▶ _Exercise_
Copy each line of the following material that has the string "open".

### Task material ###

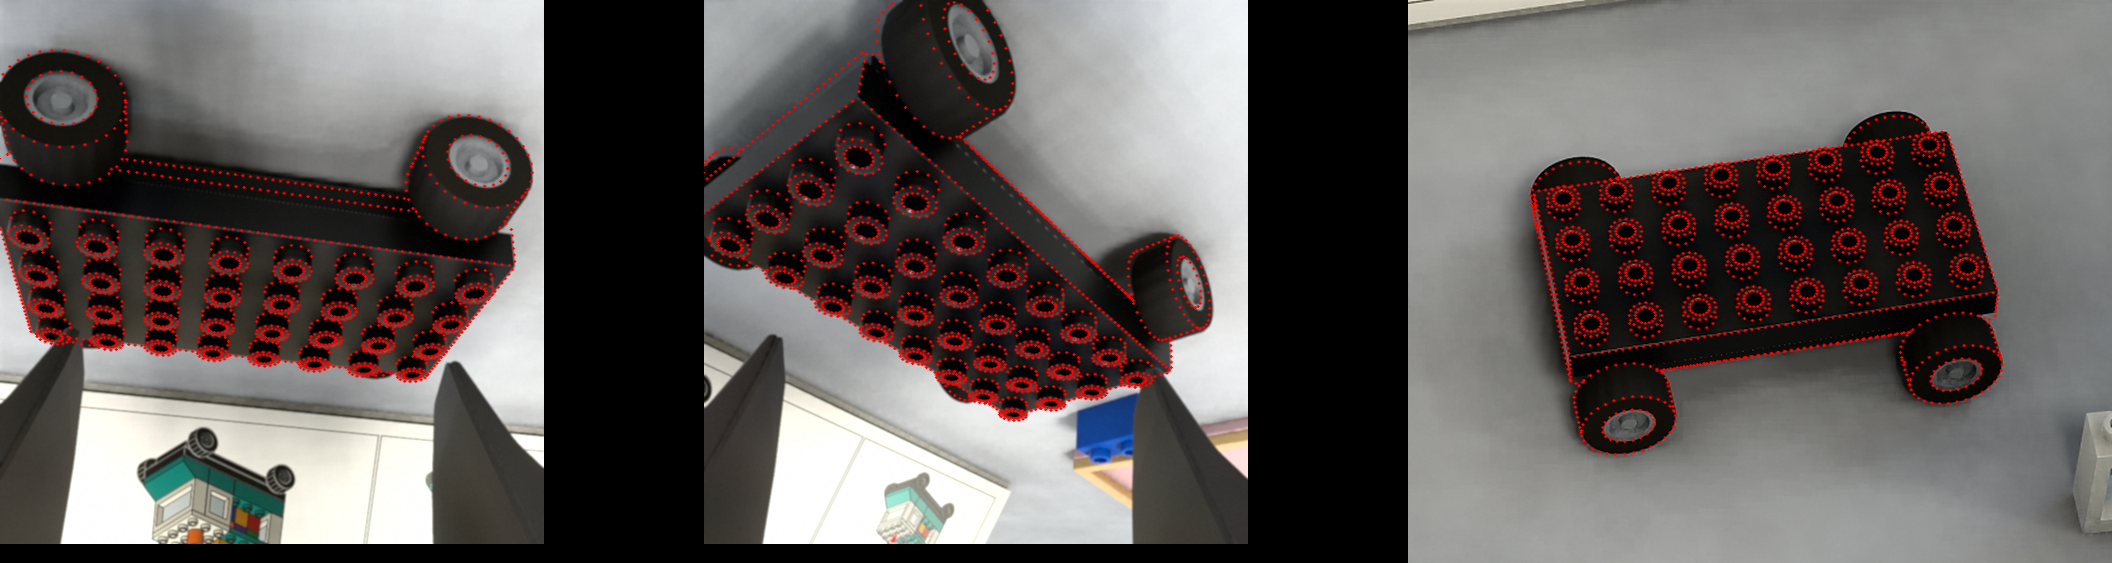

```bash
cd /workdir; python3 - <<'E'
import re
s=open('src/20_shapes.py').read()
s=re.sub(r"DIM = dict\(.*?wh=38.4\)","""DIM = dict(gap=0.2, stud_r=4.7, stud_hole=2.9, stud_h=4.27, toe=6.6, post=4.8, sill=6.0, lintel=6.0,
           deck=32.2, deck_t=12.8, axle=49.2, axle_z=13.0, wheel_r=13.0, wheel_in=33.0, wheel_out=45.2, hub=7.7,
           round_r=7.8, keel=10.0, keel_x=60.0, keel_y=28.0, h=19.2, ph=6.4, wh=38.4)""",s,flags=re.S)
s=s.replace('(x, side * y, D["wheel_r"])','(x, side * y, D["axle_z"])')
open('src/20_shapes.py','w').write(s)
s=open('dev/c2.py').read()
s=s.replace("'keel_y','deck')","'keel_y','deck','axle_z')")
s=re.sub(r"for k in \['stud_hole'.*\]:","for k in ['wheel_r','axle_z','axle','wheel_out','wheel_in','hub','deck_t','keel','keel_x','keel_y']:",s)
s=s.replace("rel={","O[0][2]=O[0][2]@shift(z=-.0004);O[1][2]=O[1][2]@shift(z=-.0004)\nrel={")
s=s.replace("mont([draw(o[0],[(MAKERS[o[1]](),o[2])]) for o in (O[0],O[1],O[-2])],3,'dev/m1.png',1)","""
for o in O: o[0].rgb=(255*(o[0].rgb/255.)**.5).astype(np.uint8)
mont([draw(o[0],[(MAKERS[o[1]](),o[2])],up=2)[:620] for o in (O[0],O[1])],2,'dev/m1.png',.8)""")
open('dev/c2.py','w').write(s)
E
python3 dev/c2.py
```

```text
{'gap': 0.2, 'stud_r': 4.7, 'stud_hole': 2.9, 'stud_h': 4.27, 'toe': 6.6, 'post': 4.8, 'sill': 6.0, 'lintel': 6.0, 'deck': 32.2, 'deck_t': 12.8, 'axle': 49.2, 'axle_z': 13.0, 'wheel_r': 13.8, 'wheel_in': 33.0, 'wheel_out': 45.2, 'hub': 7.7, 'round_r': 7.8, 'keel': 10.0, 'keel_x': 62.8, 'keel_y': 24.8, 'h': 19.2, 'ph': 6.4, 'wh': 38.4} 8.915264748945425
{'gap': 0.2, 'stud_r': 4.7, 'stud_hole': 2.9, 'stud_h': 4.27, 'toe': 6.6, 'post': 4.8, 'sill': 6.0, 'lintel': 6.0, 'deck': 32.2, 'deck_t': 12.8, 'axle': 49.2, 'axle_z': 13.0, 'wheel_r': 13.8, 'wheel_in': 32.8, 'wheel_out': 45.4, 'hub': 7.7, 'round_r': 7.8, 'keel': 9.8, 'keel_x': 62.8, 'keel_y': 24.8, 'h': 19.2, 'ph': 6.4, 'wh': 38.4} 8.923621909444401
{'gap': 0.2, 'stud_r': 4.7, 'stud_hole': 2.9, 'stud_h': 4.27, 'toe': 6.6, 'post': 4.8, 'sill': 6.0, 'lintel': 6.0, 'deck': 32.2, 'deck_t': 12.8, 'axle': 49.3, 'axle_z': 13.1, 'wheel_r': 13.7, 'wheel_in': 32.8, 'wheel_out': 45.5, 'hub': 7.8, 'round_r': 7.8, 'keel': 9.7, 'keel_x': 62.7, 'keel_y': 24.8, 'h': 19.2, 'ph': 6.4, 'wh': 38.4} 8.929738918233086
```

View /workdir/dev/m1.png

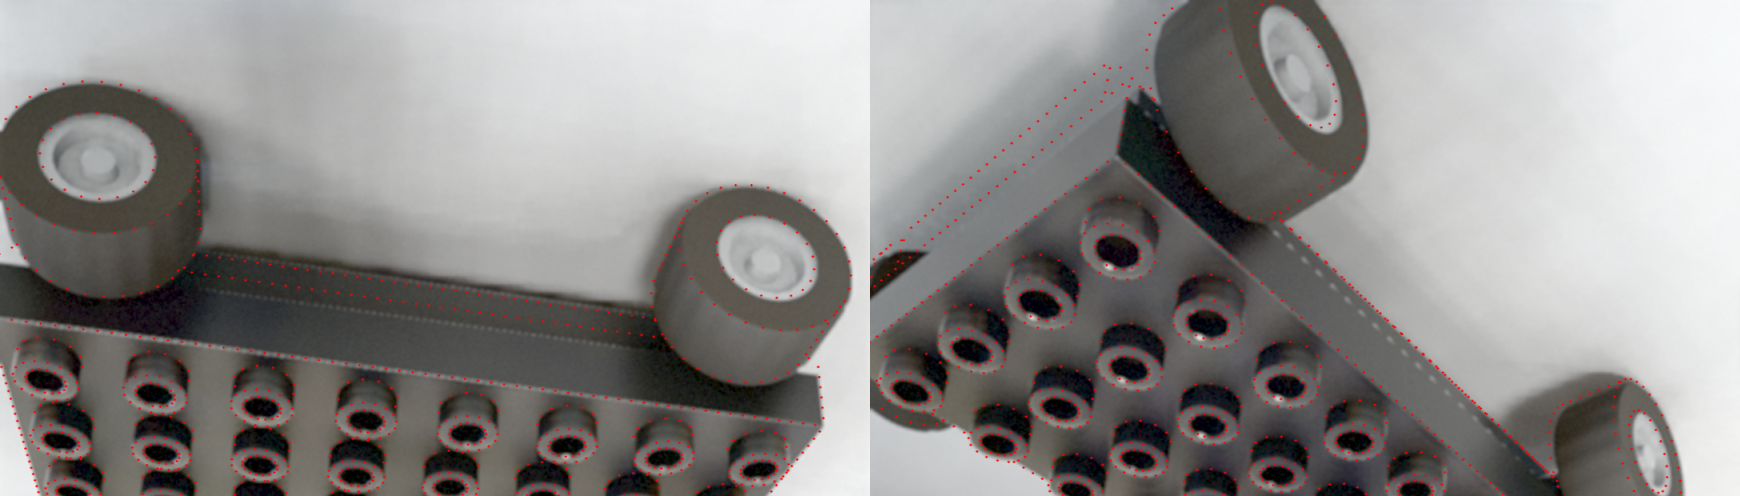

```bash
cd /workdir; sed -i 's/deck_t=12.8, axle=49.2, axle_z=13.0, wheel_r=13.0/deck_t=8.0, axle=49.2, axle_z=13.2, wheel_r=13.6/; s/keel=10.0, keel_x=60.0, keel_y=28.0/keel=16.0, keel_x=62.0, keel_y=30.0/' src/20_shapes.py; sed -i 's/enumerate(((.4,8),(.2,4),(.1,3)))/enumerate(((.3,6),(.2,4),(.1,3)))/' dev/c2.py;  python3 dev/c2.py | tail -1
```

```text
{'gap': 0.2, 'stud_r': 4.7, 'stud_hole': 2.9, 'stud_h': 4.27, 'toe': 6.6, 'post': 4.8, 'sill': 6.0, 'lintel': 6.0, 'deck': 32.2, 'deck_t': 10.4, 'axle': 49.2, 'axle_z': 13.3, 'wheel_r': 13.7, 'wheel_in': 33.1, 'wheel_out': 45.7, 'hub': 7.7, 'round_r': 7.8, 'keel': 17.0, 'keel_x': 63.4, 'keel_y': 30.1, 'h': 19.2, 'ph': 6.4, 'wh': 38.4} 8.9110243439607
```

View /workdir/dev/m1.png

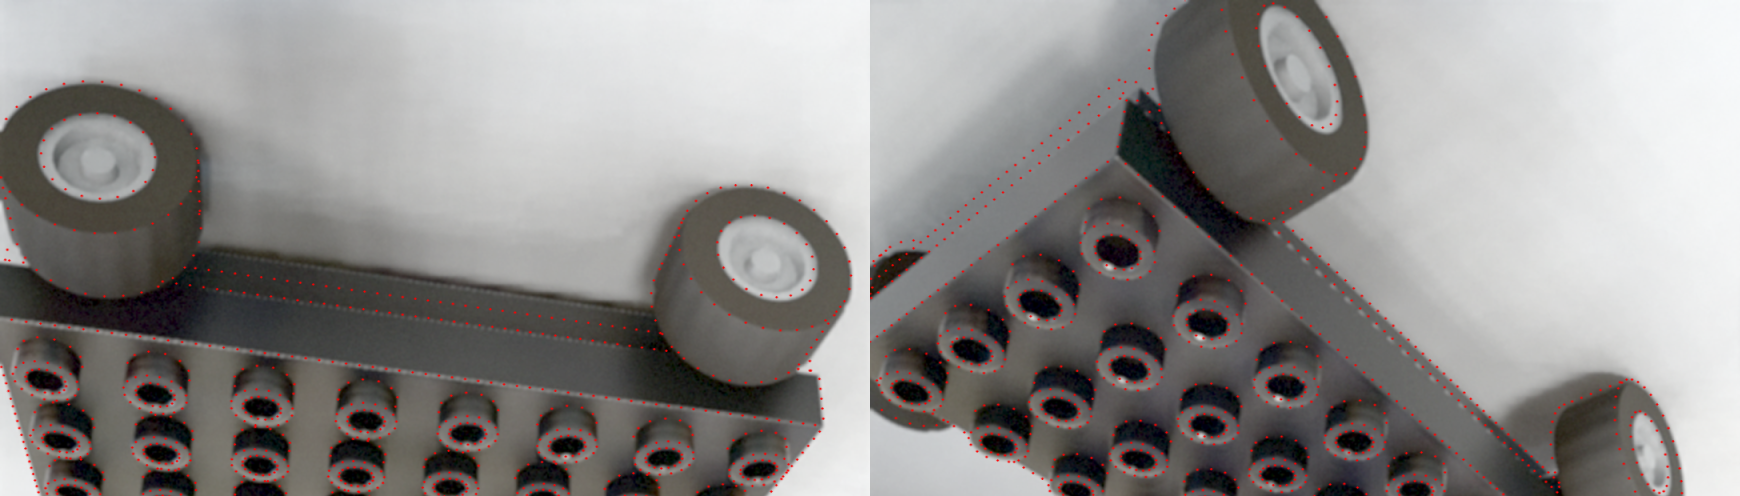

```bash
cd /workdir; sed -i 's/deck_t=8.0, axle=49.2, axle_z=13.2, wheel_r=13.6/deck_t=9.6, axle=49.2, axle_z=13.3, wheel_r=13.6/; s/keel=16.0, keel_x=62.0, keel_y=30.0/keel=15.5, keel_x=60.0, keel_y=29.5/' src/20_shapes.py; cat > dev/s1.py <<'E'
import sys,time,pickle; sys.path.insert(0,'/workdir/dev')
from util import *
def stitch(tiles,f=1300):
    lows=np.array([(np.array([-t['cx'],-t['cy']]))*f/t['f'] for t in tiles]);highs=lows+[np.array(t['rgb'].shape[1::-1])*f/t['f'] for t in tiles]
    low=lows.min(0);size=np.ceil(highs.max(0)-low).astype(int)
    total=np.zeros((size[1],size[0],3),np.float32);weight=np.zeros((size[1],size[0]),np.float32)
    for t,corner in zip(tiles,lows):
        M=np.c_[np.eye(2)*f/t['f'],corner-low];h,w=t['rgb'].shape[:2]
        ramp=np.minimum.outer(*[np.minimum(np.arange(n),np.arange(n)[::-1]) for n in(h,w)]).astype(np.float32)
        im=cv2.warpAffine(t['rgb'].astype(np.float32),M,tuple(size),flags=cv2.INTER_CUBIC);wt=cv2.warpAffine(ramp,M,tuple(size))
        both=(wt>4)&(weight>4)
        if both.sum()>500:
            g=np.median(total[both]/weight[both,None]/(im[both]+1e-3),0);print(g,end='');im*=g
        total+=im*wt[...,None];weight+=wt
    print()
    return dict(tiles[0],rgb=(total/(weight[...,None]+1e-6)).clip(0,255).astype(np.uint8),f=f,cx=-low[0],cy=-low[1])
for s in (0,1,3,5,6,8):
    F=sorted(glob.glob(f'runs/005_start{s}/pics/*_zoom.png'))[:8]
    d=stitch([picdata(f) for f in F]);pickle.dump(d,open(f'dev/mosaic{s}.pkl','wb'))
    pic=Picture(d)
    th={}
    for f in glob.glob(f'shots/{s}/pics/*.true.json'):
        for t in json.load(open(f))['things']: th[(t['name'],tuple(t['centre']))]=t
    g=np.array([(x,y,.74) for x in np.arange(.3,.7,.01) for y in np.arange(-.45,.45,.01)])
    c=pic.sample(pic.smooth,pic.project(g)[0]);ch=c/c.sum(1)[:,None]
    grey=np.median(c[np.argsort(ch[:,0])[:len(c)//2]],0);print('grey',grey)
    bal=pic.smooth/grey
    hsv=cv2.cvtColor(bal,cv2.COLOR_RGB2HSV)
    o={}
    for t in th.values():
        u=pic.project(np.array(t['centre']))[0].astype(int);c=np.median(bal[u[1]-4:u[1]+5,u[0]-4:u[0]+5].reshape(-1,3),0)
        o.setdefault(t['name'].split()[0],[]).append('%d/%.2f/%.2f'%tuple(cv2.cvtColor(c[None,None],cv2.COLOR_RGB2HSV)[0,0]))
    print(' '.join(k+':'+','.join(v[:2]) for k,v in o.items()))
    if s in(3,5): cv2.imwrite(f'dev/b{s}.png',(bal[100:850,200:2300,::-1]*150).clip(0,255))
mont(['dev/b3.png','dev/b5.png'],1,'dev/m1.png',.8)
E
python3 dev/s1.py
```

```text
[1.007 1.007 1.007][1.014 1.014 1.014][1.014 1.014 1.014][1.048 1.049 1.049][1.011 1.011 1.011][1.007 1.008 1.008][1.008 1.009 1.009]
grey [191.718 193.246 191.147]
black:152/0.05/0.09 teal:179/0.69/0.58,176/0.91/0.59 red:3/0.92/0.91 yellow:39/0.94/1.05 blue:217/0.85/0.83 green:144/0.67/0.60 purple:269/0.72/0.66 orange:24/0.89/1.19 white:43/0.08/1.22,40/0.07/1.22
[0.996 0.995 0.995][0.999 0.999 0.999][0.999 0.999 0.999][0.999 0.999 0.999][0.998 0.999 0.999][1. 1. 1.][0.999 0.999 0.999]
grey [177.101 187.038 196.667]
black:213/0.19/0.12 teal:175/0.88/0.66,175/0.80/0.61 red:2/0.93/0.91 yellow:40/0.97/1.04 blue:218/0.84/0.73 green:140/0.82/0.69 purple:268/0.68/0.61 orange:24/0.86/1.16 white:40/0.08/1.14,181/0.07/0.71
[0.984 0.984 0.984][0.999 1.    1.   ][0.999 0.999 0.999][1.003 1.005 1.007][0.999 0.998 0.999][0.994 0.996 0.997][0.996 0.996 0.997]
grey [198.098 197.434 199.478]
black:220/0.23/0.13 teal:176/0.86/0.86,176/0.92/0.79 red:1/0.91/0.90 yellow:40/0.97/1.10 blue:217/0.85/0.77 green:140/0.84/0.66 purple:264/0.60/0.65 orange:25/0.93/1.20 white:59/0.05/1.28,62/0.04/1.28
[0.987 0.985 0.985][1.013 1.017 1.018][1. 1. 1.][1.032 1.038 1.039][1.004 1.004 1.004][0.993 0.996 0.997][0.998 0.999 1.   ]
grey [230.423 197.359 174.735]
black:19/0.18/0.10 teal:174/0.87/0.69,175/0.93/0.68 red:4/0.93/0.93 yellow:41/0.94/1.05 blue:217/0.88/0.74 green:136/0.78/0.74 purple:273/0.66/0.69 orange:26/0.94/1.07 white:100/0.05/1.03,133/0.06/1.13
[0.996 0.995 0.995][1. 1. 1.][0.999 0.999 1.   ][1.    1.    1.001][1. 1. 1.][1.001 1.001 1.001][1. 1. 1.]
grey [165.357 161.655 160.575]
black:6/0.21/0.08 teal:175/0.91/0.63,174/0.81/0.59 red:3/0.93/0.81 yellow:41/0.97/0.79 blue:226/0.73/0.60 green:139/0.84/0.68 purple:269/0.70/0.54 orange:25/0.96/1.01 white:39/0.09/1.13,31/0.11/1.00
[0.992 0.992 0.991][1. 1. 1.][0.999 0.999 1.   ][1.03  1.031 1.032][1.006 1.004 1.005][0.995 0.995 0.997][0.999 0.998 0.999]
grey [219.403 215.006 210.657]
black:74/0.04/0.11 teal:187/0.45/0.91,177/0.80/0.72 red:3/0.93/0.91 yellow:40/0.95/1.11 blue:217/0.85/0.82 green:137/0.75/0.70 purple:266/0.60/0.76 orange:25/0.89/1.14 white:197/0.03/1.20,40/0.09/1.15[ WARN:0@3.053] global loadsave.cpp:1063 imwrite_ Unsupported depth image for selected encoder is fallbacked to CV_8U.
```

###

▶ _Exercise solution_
s=open('src/20_shapes.py').read()
open('src/20_shapes.py','w').write(s)
s=open('dev/c2.py').read()
open('dev/c2.py','w').write(s)
    d=stitch([picdata(f) for f in F]);pickle.dump(d,open(f'dev/mosaic{s}.pkl','wb'))
        for t in json.load(open(f))['things']: th[(t['name'],tuple(t['centre']))]=t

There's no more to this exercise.